Genova. Gli esercenti non saranno obbligati a chiedere un documento di identità per verificare che il green pass appartenga davvero a chi lo mostra, ma potranno farlo nei casi in cui traspaia una “palese falsità”. È quanto chiarisce una circolare del Viminale arrivata in serata dopo il caos generato dalle parole della ministra Lamorgese, che aveva escluso del tutto la possibilità di un controllo diretto da parte dei gestori delle attività, smentite poi dell’Autorità garante della privacy.
Controllare il possesso e la validità del green pass “è un vero e proprio obbligo“. Invece “la verifica dell’identità della persona in possesso della certificazione verde ha natura discrezionale ed è rivolta a garantire il legittimo possesso della certificazione medesima. Tale verifica si renderà comunque necessaria nei casi di abuso o elusione delle norme, come ad esempio quando appaia manifesta l’incongruenza con i dati anagrafici contenuti nella certificazione – si legge nella circolare -. Nelle suindicate fattispecie l’avventore è tenuto all’esibizione del documento di identità“.
In caso non si accerti la corrispondenza tra il certificato e l’identità del possessore, “la sanzione risulterà applicabile nei confronti del solo avventore, laddove non siano riscontrabili palesi responsabilità anche a carico dell’esercente”, chiarisce la circolare. Riguardo agli eventi sportivi e agli spettacoli, nel documento viene anche precisato che, oltre ai pubblici ufficiali, saranno anche gli steward e i gestori delle strutture a poter controllare i pass.

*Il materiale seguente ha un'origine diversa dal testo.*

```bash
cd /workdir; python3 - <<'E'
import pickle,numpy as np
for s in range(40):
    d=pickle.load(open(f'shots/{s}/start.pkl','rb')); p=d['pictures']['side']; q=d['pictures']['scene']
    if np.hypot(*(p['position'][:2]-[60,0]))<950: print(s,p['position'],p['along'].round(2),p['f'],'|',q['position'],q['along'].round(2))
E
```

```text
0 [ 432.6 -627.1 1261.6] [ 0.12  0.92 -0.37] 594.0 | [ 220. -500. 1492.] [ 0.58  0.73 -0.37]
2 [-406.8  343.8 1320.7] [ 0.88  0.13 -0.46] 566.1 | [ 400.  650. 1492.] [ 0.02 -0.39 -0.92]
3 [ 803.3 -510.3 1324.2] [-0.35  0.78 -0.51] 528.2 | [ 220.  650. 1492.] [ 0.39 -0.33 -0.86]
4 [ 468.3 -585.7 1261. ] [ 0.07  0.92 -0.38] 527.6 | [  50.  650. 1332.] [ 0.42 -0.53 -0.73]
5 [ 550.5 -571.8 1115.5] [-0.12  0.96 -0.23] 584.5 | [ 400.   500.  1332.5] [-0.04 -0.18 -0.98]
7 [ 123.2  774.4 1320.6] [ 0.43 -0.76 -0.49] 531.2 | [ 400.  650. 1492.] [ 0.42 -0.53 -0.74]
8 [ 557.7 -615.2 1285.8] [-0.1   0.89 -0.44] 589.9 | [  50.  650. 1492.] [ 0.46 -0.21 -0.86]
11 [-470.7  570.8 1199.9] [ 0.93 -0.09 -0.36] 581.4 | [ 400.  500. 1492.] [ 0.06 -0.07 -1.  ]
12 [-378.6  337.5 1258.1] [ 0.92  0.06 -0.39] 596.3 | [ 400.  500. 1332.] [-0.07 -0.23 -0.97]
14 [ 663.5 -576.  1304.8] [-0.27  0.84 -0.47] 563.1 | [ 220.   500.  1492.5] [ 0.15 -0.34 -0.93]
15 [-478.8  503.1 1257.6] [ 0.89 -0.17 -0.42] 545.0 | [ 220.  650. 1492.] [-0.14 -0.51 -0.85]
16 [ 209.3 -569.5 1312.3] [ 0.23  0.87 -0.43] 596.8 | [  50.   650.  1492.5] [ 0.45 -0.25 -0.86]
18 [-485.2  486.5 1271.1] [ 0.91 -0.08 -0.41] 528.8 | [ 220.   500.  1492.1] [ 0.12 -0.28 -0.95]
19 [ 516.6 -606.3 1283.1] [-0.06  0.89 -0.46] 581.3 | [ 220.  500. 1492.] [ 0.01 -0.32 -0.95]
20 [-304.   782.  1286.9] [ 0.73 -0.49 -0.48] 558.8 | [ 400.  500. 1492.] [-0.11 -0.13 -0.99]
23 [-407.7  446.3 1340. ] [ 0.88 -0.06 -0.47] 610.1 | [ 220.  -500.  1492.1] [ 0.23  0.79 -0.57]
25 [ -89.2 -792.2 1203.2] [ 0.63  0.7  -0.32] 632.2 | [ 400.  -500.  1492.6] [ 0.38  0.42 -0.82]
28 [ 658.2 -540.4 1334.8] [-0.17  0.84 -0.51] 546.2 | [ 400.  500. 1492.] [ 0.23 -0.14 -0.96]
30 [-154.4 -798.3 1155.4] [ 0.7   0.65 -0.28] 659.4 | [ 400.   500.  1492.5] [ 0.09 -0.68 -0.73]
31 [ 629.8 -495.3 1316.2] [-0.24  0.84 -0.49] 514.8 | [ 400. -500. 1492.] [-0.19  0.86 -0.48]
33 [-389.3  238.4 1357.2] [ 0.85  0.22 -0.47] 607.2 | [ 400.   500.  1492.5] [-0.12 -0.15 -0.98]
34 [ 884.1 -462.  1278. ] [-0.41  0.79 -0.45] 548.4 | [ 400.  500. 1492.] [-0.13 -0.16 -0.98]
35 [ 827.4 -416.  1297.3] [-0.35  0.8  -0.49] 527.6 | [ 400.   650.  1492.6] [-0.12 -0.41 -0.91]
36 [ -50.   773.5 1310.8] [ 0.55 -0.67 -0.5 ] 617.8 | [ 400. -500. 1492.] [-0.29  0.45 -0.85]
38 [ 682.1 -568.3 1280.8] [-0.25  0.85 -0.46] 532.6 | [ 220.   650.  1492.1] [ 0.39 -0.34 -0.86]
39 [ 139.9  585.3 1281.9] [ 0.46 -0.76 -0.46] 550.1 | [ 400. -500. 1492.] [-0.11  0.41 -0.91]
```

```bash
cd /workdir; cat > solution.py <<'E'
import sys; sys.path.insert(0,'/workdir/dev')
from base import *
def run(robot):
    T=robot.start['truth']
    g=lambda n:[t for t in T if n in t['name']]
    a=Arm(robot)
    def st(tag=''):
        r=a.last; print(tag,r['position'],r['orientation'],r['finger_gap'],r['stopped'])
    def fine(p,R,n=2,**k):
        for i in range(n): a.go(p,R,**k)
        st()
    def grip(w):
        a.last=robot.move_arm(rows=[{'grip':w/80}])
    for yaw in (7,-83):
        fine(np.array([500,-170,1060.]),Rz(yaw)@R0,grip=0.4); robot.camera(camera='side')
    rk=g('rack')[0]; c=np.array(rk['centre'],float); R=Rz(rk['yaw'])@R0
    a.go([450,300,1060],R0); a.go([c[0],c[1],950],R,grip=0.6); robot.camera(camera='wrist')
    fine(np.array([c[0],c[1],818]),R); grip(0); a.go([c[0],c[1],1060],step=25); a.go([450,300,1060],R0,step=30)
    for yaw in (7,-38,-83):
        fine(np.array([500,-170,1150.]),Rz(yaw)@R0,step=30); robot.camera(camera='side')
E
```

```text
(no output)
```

Per il Viminale c’è “assoluta necessità che venga posta la massima attenzione nelle attività di verifica e controllo circa l’impiego effettivo” delle certificazioni verdi, “anche con specifico riferimento alle aree maggiormente interessate alla presenza di attività sottoposte a verifica”, dai ristoranti ai luoghi di eventi sportivi o spettacoli. Riguardo ai controlli viene chiesta una “apposita programmazione in sede di comitato provinciale per l’ordine e la sicurezza pubblica, nonché nelle discendenti pianificazioni di carattere operativo ad opera dei questori”.
I ristoratori sottolineano: “Ci auguriamo che la nostra ‘richiesta’ della carta di identità avvenga soltanto laddove si ravvisi una palese contraffazione del certificato. E in quel caso, se il cliente si rifiuta di esibire il documento, chiameremmo le forze dell’ordine. Non possiamo sostituirci a un pubblico ufficiale“, avverte il direttore generale della Federazione Italiana Pubblici Esercizi (Fipe) di Confcommercio, Roberto Calugi.